Understanding Activity.runOnUiThread()

5 min readAug 30, 2017

When developing Android applications we always have to be mindful about our application Main Thread.

The Main Thread is busy dealing with everyday stuff such as drawing our UI, responding to user interactions and generally, by default, executing (most) of the code we write.

A good developer knows she/he needs to off load heavy tasks to a worker Thread to avoid clogging the Main Thread and allow a smoother user experience and avoid ANR.
But, when the time comes to update the UI we must “return” to the Main Thread, as only he’s allowed to touch and update the application UI.

A common way to achieve this is to call the Activity’s runOnUiThread() method:

runOnUiThread(new Runnable() {
     void run() {
         // Do stuff…
     }
});

This will magically cause the Runnable code to get executed on the Main Thread.

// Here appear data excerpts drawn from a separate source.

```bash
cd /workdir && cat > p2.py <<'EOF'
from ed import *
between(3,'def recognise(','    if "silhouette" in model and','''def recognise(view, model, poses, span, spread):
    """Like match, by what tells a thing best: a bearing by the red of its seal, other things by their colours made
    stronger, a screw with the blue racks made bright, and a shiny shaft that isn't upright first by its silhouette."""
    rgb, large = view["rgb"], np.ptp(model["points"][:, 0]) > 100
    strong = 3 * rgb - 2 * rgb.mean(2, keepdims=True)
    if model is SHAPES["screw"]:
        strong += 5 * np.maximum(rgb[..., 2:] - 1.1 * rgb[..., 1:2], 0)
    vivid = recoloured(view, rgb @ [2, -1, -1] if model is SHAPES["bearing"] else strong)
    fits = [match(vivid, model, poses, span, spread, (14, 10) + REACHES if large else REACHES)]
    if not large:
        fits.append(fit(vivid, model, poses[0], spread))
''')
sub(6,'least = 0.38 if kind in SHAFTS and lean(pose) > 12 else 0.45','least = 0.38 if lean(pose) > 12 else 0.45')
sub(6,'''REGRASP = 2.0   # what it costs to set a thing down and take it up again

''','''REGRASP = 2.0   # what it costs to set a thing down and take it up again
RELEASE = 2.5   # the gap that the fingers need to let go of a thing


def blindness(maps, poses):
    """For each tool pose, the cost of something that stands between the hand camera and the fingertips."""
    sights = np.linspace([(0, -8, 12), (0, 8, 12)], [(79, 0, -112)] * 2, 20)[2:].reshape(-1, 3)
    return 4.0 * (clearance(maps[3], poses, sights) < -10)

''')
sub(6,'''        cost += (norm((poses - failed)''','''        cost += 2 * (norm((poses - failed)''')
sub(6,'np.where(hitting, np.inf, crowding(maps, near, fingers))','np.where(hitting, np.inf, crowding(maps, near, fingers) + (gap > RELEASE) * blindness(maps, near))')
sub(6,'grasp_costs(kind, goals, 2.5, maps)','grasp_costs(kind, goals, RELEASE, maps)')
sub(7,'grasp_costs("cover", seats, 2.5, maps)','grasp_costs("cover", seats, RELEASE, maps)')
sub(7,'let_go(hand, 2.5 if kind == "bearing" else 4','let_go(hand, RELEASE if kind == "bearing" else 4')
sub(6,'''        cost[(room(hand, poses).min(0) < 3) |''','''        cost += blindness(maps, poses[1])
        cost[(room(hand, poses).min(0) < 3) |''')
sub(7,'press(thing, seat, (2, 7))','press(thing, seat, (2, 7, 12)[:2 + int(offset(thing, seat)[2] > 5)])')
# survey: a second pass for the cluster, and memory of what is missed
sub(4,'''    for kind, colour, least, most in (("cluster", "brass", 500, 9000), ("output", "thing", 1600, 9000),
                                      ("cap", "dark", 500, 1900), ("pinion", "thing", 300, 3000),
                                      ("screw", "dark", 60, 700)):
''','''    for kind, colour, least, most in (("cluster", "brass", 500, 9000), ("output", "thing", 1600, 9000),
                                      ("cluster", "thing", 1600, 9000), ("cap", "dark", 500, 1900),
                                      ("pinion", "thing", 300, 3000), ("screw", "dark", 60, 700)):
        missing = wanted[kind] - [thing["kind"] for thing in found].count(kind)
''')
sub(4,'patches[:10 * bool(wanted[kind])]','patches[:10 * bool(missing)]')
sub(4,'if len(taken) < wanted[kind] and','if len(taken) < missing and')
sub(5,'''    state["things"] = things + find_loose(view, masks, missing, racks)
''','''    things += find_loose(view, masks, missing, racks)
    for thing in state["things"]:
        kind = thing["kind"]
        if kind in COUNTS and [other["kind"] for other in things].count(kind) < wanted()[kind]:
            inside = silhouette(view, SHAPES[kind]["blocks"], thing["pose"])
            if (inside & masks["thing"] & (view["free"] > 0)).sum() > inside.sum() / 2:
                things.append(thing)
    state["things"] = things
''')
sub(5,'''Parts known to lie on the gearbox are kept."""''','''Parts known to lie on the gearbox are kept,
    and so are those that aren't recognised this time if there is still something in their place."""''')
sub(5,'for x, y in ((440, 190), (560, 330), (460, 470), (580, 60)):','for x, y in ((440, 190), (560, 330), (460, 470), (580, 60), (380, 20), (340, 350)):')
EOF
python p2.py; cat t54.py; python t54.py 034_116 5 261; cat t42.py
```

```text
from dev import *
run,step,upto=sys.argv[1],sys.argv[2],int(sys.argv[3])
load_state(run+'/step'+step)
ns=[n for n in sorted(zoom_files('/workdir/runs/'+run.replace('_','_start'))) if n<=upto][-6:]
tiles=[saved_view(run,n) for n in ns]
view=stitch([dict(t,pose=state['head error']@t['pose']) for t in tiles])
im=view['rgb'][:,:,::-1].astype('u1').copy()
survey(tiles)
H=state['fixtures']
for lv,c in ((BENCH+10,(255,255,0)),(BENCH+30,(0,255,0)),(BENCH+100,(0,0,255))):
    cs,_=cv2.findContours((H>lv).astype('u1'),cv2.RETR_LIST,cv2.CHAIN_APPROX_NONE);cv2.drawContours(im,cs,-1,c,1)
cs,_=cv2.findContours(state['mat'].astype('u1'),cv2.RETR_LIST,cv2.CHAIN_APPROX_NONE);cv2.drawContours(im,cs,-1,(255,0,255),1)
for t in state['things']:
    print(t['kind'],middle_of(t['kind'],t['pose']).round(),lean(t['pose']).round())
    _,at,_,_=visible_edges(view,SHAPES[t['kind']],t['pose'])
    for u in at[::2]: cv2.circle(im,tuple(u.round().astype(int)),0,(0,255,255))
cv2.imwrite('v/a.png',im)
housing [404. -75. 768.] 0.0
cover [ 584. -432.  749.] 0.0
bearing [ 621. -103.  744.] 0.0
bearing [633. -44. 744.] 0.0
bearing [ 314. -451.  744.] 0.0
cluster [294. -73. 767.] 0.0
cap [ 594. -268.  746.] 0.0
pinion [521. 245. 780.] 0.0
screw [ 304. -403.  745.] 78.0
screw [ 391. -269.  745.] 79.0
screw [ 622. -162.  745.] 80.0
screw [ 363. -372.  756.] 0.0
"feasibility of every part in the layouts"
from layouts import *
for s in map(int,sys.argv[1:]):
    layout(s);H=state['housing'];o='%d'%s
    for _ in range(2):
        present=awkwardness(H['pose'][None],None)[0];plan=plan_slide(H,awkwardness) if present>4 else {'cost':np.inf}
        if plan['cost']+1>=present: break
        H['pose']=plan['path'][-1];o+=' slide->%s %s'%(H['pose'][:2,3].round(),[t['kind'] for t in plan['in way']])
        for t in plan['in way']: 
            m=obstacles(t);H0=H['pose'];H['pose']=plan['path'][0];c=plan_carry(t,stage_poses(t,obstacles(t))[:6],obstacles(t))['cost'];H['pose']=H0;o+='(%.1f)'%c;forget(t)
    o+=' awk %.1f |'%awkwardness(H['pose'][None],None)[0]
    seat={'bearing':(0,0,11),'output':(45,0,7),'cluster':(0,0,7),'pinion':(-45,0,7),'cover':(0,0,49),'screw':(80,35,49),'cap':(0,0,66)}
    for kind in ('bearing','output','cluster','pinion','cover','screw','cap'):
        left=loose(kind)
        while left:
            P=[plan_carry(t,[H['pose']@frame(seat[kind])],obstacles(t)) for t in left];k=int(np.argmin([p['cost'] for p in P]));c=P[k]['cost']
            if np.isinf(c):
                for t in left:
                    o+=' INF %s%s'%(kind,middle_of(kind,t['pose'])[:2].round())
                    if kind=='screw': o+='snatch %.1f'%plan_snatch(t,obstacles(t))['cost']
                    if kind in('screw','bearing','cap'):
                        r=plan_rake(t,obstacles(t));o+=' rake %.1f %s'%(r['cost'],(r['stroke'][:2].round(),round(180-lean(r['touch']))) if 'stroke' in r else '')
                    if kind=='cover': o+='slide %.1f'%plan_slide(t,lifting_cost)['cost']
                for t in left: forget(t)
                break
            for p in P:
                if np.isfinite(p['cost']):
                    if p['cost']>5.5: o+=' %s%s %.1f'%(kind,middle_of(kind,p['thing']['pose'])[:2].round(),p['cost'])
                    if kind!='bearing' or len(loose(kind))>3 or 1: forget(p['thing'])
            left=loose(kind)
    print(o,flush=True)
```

Magical things are great… but only outside of our app source code.
In this blog post, I will try to shed some light on what is actually going on inside runOnUiThread() and (hopefully) ruin the magic.

Ruining the magic

Let‘s peek at the relevant parts of the Activity source code:

final Handler mHandler = new Handler();
private Thread mUiThread;// ...public final void runOnUiThread(Runnable action) {
    if (Thread.currentThread() != mUiThread) {
        mHandler.post(action);
     } else {
         action.run();
     }// ...}

Seems pretty straightforward, first we check if the current Thread we’re running on is the Main Thread.
If it is the Main Thread — Great! Just invoke the Runnable run() method.

But what if it’s not the Main Thread?
In that case, we call mHandler.post() and pass in our Runnable.
So what is actually happening here?

Before we can answer that we really should talk about something called a Looper.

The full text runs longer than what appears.